Frontex, l’agence européenne de surveillance des frontières, était au courant du rôle joué par les garde-côtes grecs dans la mort de quatre exilés en mer Egée en 2022 et elle les avait tenus pour responsables, révèle une enquête du journal espagnol El Pais. La connaissance de ces délits par Frontex questionne aussi le bien-fondé de sa présence en Grèce si de tels agissements sont tolérés.
Des exilés arrêtés par des hommes masqués, renvoyés en Turquie par la mer et forcés de se jeter à l’eau, certains les mains menottées. Ces scènes se sont déroulées en Grèce en 2022. Quatre personnes ont trouvé la mort au cours de ces refoulements violents menés par des garde-côtes grecs.
Une enquête du journal espagnol El Pais, publiée le 6 juillet, révèle que l’agence de surveillance des frontières européennes (Frontex) était au courant de ces agissements. Le journaliste du quotidien espagnol, Hibai Arbide Aza, a eu accès à des rapports du Bureau des droits fondamentaux de Frontex dans lesquels l’agence accusait, dès mars 2023, les garde-côtes grecs de tels agissements.
As @Hibai_ writes, this was no accident. They were were thrown into the sea with their hands tied. “These reports are part of a complaint against Frontex at @EUCourtPress , filed by a survivor of the incident in Samos, through the NGO Front-lex”. https://t.co/fNzl7YeKl3
— front-LEX (@front_LEX) July 6, 2024
Expulsions en 2022
Le premier rapport évoque en effet la mort de trois migrants au cours d’un refoulement depuis l’île grecque de Chios vers la Turquie, le 6 août 2022. Le second texte rapporte des faits qui ont eu lieu en septembre 2022, sur l’île grecque de Samos. Sept exilés ont été arrêtés et expulsés vers la Turquie. Selon le document, ils ont été forcés de se jeter à l’eau dans les eaux territoriales turques.
L’une des personnes s’est noyée, les autres ont pu être secourues par des garde-côtes turcs.
« Les deux documents ont été mis à la disposition du public par Frontex (…) Mais la collaboration des garde-côtes grecs avec des hommes cagoulés et armés lors d’expulsions collectives illégales est également constatée dans deux autres rapports internes du [Bureau des droits fondamentaux de Frontex], auxquels El Pais a eu accès, et qui n’ont pas été publiés jusqu’à présent », indique le journal.
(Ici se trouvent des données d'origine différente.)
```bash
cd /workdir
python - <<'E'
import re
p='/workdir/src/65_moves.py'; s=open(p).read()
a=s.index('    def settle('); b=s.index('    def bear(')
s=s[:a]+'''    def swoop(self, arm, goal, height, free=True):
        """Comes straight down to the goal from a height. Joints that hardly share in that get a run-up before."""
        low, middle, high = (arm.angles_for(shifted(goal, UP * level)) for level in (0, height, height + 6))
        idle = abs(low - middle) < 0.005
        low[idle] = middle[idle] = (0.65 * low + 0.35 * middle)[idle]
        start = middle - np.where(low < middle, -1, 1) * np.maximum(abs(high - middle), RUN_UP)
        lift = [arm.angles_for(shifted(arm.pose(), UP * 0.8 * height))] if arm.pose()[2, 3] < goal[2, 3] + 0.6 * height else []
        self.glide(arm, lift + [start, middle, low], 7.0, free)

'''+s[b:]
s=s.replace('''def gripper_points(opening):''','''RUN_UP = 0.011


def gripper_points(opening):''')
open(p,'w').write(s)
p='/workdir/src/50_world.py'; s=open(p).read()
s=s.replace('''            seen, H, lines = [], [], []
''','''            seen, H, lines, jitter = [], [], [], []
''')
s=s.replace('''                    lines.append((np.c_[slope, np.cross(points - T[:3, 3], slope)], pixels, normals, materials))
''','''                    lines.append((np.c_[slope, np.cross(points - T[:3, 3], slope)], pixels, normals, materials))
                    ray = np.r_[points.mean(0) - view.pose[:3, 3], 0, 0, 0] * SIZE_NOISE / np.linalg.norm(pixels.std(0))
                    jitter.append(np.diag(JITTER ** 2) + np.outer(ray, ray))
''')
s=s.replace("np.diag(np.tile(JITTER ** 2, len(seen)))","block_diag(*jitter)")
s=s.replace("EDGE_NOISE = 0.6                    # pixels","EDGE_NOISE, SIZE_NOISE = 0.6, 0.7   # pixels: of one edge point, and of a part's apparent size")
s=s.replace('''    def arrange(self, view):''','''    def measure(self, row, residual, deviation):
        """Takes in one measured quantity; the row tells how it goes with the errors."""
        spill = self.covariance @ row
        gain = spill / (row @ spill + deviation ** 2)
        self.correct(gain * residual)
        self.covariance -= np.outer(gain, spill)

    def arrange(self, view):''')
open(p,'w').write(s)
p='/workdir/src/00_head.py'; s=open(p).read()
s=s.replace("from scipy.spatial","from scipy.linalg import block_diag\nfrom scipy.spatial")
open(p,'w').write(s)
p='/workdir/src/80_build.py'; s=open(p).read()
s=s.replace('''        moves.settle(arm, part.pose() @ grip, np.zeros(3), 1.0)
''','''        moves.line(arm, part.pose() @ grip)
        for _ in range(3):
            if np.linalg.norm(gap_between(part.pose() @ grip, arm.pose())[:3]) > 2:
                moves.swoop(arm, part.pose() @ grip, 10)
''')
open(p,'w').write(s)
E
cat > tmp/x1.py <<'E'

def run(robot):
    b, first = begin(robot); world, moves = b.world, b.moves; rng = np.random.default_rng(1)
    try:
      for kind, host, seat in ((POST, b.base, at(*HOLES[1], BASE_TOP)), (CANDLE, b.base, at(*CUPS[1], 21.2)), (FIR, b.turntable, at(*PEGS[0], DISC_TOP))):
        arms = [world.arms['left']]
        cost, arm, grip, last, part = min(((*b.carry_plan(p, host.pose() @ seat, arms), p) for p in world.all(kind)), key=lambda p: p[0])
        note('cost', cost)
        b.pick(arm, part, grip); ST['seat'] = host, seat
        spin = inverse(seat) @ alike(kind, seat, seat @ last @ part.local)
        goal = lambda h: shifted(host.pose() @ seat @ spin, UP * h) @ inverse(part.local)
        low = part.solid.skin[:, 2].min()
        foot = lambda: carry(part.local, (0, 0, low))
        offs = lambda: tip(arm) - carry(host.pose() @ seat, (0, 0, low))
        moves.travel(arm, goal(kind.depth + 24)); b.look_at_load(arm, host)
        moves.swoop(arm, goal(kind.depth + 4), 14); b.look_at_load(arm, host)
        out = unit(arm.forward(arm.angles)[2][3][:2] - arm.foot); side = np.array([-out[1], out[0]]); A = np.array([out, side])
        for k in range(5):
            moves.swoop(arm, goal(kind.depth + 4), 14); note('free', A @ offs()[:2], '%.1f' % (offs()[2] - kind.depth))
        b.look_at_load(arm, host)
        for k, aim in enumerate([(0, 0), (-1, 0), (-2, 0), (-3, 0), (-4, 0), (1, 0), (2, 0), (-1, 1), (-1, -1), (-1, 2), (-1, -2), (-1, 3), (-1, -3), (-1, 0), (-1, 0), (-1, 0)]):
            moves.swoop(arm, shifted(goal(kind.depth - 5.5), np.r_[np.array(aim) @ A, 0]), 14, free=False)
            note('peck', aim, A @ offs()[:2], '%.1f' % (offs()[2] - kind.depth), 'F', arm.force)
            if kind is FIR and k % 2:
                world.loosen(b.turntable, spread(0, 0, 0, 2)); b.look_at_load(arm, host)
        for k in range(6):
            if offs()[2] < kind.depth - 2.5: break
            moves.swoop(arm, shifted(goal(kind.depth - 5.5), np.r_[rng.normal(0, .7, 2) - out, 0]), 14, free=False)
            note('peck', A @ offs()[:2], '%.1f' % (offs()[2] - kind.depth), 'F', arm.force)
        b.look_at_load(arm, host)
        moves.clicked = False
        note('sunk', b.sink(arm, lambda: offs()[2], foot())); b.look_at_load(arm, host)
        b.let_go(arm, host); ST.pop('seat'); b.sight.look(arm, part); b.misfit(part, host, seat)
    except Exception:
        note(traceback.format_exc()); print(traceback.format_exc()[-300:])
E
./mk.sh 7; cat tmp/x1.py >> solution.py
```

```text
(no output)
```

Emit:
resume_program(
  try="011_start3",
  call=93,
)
Cette reconnaissance de l’implication des garde-côtes grecs dans les refoulements en mer Égée contredit une nouvelle fois la version officielle des autorités grecques qui n’ont jamais admis pratiquer de telles expulsions. De nombreuses enquêtes journalistiques ainsi que des rapports d’ONG ont pourtant prouvé le contraire ces dernières années.
Frontex poursuivie en justice
La connaissance de ces faits par Frontex relance également la question du bien-fondé de la présence de l’agence européenne en Grèce si de tels agissements sont tolérés.
Une plainte est en cours d’instruction devant la Cour de justice de l’Union européenne à ce sujet, rappelle El Pais. Un survivant du refoulement de septembre 2022 a porté plainte contre Frontex avec l’aide de l’ONG juridique Front-Lex. Le plaignant est un Congolais dont le meilleur ami est mort dans le refoulement en question. Dans sa plainte, le Congolais demande même le retrait de Frontex en Grèce, au vu de ses nombreuses défaillances.
Il faut dire que le rôle de l’agence européenne est régulièrement décrié dans la région de la mer Egée, notamment pour son manque d’implication dans les opérations de sauvetage de migrants en Méditerranée. Un retrait pointé du doigt à la suite du naufrage meurtrier de Pylos, en juin 2023. Frontex avait repéré le bateau en difficultés mais n’avait pas envoyé de signal de secours.
En février dernier, la médiatrice de l’Union européenne avait dit regretter que Frontex n’ait pas « joué un rôle plus actif » pour sauver les exilés. Ce jour-là, plus de 500 exilés sont morts, faute d’une opération de sauvetage menée dans les temps.
Plus récemment, les organisations Refugees in Libya et Front-LEX ont déposé un recours afin que Frontex, cesse sa surveillance aérienne de la Méditerranée centrale.
Ses activités de géolocalisation permettent aux Libyens d’intercepter les canots de migrants en mer et de les ramener en Libye. Aux yeux des plaignants, Frontex se rend complice des crimes commis par le pays (détention arbitraires de migrants, meurtres, tortures, viols…).